An Italian museum that barred a Muslim tourist because she was wearing a niqab which covered her face has introduced a “veil room” so visitors can be identified.

Women wearing abayas

Italian law forbids the wearing of face-covering masks or hoods in public Photo: AFP/Getty Images

The woman, whose nationality was not disclosed, was with her husband and daughter when she was stopped by a security guard from entering Venice’s Ca’Rezzonico museum.

He told her that for “security reasons” she could not be allowed in as the niqab exposed only her eyes and Italian law forbids the wearing of face-covering masks or hoods in public because of terrorism fears.

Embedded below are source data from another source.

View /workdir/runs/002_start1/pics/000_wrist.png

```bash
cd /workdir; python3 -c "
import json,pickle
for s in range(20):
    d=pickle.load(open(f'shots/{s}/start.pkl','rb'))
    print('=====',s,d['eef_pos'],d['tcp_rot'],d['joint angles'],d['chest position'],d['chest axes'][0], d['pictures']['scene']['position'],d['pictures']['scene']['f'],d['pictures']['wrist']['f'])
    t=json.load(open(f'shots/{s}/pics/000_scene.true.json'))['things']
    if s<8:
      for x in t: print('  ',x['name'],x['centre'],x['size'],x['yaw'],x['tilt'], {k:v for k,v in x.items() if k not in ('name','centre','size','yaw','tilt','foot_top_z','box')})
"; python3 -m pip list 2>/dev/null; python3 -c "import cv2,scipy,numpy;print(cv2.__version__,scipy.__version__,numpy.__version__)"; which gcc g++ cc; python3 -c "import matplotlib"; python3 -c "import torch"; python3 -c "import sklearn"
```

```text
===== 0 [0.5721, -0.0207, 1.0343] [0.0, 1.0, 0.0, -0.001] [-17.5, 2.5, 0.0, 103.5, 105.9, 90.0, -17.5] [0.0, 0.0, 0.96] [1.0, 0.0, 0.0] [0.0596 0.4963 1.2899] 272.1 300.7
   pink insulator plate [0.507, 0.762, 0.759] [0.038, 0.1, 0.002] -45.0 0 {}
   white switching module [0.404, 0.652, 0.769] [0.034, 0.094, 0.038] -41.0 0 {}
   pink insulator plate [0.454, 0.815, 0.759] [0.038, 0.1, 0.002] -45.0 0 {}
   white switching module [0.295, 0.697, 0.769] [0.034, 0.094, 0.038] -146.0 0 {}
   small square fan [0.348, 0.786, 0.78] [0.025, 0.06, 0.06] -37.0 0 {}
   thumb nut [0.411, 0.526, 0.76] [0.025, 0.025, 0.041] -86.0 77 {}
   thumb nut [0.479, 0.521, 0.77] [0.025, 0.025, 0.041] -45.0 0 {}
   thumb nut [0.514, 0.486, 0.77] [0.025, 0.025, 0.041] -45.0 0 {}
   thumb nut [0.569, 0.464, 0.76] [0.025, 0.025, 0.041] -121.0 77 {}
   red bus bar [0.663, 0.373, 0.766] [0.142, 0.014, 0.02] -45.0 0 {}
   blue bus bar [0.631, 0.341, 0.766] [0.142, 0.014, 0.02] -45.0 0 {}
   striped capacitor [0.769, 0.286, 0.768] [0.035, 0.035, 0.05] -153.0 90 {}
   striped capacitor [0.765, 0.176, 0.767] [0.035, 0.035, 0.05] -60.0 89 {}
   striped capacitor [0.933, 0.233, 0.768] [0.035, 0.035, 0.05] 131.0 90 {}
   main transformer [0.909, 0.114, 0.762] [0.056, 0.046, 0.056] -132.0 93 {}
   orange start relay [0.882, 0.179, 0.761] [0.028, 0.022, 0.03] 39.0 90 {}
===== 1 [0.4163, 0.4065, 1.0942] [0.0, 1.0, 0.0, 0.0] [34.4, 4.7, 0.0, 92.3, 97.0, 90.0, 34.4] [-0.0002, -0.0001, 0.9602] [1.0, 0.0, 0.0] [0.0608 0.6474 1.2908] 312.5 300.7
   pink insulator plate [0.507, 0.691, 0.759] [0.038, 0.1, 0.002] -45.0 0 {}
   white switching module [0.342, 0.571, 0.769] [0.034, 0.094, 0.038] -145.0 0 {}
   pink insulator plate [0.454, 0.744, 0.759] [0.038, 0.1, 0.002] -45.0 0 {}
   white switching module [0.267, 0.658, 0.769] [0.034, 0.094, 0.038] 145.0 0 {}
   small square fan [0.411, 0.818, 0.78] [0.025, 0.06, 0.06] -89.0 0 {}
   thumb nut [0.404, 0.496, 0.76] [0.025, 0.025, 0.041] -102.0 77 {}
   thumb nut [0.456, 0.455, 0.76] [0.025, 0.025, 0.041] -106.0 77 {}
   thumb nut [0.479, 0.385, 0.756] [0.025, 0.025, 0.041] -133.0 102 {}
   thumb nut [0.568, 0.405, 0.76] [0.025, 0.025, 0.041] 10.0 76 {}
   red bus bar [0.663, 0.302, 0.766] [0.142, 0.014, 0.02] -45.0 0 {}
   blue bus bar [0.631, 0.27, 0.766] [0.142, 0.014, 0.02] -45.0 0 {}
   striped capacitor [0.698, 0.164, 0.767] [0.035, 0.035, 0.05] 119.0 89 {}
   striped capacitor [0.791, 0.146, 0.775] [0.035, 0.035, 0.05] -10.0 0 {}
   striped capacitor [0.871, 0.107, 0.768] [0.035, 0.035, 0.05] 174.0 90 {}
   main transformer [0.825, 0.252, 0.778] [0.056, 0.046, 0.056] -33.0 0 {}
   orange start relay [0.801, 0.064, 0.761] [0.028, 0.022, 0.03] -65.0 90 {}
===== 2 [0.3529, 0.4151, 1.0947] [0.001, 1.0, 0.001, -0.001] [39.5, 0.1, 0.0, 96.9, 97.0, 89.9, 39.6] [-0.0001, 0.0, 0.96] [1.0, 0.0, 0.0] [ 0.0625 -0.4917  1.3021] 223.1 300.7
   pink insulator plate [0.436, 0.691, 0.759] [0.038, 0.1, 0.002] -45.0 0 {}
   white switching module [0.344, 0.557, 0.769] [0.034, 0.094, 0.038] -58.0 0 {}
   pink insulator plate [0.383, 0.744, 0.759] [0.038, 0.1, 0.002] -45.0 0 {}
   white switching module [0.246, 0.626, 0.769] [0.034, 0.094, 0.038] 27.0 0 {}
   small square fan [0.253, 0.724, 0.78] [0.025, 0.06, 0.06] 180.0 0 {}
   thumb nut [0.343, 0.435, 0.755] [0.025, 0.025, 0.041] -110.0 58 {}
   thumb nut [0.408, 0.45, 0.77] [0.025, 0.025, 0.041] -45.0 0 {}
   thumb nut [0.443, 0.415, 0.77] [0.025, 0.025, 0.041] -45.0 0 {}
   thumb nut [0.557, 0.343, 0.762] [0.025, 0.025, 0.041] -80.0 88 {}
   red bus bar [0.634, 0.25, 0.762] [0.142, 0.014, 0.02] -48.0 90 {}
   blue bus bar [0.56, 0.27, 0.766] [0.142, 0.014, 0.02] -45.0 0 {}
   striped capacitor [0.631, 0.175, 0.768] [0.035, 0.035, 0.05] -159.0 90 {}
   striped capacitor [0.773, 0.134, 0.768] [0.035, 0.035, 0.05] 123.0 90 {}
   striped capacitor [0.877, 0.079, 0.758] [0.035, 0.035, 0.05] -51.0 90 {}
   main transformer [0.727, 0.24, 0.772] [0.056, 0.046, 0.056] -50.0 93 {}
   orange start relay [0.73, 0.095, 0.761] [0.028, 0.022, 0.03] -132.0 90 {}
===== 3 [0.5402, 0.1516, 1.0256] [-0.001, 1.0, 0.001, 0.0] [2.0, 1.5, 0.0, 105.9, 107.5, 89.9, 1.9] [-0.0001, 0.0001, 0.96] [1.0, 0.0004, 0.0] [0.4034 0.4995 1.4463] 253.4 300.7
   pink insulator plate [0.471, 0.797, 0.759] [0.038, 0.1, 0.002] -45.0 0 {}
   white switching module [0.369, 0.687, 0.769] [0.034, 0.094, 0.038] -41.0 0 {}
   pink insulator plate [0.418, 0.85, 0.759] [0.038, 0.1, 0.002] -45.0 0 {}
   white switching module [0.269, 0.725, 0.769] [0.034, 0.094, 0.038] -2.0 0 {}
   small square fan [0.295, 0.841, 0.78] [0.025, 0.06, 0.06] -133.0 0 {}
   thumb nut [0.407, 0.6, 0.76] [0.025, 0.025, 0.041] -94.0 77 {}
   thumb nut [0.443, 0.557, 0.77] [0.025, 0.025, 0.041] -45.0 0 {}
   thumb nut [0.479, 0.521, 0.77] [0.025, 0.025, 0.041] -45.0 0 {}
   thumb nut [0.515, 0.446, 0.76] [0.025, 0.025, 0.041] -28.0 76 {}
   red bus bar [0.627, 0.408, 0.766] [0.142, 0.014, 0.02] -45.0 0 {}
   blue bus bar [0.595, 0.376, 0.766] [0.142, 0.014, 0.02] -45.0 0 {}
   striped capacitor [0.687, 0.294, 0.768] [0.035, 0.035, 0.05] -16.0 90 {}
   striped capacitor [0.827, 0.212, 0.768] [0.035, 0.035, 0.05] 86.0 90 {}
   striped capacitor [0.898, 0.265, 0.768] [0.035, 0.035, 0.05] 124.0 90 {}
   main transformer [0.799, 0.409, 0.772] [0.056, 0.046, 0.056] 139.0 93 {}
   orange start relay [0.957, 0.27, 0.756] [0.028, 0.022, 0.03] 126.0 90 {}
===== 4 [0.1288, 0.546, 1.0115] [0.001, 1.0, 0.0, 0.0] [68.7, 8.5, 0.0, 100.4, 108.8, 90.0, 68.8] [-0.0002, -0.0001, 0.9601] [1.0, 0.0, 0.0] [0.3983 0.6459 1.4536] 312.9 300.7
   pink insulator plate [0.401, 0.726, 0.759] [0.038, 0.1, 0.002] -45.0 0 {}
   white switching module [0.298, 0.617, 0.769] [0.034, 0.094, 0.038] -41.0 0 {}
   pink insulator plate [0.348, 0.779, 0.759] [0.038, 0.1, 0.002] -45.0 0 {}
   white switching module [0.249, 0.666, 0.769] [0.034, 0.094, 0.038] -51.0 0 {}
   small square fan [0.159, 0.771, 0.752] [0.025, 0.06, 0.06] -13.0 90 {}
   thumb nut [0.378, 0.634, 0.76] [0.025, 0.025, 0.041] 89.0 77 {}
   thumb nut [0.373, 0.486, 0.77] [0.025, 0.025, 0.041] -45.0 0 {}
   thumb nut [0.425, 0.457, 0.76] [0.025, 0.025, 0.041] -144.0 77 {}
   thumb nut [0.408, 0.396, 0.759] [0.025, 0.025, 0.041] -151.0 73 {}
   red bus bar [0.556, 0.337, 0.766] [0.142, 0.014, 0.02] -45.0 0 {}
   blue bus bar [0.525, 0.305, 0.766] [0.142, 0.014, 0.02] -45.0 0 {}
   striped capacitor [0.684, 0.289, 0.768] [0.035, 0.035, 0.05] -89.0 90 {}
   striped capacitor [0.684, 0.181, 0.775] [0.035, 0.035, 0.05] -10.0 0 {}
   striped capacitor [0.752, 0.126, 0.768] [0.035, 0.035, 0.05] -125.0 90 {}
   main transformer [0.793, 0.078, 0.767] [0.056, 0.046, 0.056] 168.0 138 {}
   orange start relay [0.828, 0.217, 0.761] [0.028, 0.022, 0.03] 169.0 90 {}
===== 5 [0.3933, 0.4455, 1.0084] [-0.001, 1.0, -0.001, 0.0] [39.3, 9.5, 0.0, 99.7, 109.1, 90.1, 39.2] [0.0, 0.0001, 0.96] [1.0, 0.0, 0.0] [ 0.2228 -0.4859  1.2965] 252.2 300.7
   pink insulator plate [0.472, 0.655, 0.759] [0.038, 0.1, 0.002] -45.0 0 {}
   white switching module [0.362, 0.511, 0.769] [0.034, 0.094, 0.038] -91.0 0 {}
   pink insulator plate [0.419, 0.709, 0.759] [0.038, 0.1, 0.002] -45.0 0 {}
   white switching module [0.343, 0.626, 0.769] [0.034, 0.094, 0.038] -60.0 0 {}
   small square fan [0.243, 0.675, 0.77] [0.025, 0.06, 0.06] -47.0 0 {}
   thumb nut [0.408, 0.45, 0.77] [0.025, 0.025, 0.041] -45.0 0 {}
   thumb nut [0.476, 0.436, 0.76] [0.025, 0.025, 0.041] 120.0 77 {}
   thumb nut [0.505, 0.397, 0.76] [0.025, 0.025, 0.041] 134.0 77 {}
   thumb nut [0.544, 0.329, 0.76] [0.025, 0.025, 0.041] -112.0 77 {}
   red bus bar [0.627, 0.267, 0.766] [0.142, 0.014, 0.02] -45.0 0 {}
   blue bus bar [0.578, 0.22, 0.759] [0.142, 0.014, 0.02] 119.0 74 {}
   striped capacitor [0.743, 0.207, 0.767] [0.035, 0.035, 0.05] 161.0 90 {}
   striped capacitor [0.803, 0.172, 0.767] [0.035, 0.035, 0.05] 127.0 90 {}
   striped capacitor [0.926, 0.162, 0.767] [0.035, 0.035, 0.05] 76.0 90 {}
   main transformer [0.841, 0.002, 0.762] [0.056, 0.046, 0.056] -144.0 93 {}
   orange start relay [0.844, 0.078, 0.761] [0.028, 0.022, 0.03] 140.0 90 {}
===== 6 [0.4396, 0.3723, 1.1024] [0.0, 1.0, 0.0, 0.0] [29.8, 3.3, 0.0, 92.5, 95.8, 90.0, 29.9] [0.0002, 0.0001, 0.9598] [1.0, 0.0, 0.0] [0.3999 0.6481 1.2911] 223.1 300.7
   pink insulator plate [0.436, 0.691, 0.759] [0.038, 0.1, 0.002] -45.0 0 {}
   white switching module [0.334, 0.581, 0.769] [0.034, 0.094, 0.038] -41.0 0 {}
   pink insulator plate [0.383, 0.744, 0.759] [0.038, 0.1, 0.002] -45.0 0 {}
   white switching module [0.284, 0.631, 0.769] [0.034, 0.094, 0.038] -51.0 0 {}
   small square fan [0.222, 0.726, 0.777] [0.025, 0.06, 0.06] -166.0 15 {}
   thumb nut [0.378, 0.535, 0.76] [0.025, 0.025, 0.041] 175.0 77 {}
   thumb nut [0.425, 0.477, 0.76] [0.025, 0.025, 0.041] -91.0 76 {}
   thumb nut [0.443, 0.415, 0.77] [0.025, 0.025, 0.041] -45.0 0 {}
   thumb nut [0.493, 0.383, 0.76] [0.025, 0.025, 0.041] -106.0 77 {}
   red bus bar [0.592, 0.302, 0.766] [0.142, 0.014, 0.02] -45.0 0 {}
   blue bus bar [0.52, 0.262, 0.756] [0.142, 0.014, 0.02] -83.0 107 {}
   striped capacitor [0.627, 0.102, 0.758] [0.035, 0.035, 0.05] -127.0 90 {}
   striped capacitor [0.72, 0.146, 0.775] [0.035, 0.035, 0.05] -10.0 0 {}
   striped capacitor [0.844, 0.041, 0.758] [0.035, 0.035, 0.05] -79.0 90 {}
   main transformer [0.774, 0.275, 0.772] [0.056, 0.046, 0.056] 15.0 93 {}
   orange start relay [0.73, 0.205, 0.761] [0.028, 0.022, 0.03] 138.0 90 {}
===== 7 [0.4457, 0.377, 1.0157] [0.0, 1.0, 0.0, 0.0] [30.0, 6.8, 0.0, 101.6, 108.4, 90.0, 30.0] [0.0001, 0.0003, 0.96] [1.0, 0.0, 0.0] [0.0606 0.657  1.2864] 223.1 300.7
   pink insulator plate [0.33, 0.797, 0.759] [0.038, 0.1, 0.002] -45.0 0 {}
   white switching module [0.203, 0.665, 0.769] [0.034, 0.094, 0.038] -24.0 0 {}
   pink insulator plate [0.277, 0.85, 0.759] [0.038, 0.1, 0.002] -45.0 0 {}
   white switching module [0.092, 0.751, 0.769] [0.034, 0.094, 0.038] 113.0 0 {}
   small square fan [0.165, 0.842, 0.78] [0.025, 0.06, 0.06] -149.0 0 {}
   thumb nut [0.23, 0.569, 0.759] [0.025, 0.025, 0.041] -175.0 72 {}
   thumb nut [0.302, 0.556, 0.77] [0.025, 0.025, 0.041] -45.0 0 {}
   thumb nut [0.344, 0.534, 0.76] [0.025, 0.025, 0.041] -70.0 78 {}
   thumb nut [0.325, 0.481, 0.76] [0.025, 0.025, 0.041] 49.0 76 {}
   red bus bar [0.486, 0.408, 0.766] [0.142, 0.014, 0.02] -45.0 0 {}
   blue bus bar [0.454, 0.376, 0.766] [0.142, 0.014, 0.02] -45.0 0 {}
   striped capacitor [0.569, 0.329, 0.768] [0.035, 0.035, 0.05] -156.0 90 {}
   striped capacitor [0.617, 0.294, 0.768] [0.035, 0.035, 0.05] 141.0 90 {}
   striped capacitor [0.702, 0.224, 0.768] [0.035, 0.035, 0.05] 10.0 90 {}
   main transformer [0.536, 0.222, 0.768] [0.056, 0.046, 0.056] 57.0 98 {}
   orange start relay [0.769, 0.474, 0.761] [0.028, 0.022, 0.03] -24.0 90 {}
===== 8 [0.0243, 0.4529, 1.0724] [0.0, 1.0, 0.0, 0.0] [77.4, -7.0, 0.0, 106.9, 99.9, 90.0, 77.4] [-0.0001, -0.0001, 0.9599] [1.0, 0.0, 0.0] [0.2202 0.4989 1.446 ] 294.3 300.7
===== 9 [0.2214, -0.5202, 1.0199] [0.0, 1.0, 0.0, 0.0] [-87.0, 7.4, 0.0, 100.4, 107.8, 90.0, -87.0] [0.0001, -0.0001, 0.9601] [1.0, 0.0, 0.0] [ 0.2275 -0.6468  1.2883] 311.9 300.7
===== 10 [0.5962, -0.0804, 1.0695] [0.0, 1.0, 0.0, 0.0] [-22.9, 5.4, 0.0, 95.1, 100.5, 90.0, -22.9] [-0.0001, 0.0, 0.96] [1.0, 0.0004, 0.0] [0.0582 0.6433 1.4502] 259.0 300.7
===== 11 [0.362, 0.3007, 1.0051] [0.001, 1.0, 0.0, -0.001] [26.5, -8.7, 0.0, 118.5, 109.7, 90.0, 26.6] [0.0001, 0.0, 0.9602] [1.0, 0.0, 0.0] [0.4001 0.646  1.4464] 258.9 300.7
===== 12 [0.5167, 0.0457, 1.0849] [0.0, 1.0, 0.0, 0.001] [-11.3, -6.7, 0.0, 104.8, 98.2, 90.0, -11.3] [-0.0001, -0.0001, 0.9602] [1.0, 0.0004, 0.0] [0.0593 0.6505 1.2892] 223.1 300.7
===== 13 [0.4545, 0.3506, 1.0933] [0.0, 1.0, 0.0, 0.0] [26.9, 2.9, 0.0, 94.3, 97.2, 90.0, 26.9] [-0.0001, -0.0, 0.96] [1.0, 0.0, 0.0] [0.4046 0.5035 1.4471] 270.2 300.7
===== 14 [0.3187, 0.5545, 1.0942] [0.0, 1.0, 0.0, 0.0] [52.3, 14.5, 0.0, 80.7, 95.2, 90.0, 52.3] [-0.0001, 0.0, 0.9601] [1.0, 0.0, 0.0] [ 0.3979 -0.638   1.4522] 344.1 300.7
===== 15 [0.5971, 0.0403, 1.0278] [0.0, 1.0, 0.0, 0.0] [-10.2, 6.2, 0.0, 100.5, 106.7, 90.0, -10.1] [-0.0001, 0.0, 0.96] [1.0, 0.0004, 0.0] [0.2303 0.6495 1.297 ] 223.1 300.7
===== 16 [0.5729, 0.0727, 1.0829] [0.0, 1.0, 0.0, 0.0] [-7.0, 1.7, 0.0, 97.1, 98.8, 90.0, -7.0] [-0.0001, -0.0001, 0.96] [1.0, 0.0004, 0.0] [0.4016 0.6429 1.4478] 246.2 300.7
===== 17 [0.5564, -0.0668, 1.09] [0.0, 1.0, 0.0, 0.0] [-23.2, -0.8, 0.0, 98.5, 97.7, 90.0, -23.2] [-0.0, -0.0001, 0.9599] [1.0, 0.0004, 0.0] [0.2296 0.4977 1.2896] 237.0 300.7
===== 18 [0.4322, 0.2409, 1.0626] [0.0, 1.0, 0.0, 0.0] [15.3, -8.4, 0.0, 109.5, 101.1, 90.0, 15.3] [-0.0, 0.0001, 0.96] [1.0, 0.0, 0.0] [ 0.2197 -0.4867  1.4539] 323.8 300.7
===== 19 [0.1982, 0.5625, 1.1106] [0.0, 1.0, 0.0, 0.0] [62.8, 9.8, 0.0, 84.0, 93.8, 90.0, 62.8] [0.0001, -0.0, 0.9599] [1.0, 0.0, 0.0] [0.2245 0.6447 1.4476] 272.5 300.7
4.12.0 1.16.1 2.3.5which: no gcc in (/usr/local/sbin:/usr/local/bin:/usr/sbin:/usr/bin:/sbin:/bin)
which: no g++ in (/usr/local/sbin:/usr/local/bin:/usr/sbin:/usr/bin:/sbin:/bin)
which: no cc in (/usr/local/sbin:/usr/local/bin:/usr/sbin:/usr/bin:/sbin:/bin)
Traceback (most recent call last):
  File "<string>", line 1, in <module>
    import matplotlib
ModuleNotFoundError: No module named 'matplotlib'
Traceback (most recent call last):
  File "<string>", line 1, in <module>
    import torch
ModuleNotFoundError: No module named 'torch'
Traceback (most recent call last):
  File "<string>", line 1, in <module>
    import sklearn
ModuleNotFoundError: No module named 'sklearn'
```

As a result of the outcry that followed the incident, Adriana Augusti, deputy superintendent of Venice Museums, has introduced veil rooms in Ca’Rezzonico as well as the Accademia and Oriental Art Galleries and the Archaeological Museum.

Veiled Muslim visitors are asked to remove their headdress in the presence of a female security guard before then being allowed to enter the gallery or museum.

Ms Augusti dismissed suggestions that the rooms were discriminatory and said: “It is all a question of security. I have given the go ahead following what happened at Ca’Rezzonico.

“It is simply a question of informing women that in Italy you cannot walk around in public with your face veiled – in these reserved rooms they are identified by a woman guard and then allowed in.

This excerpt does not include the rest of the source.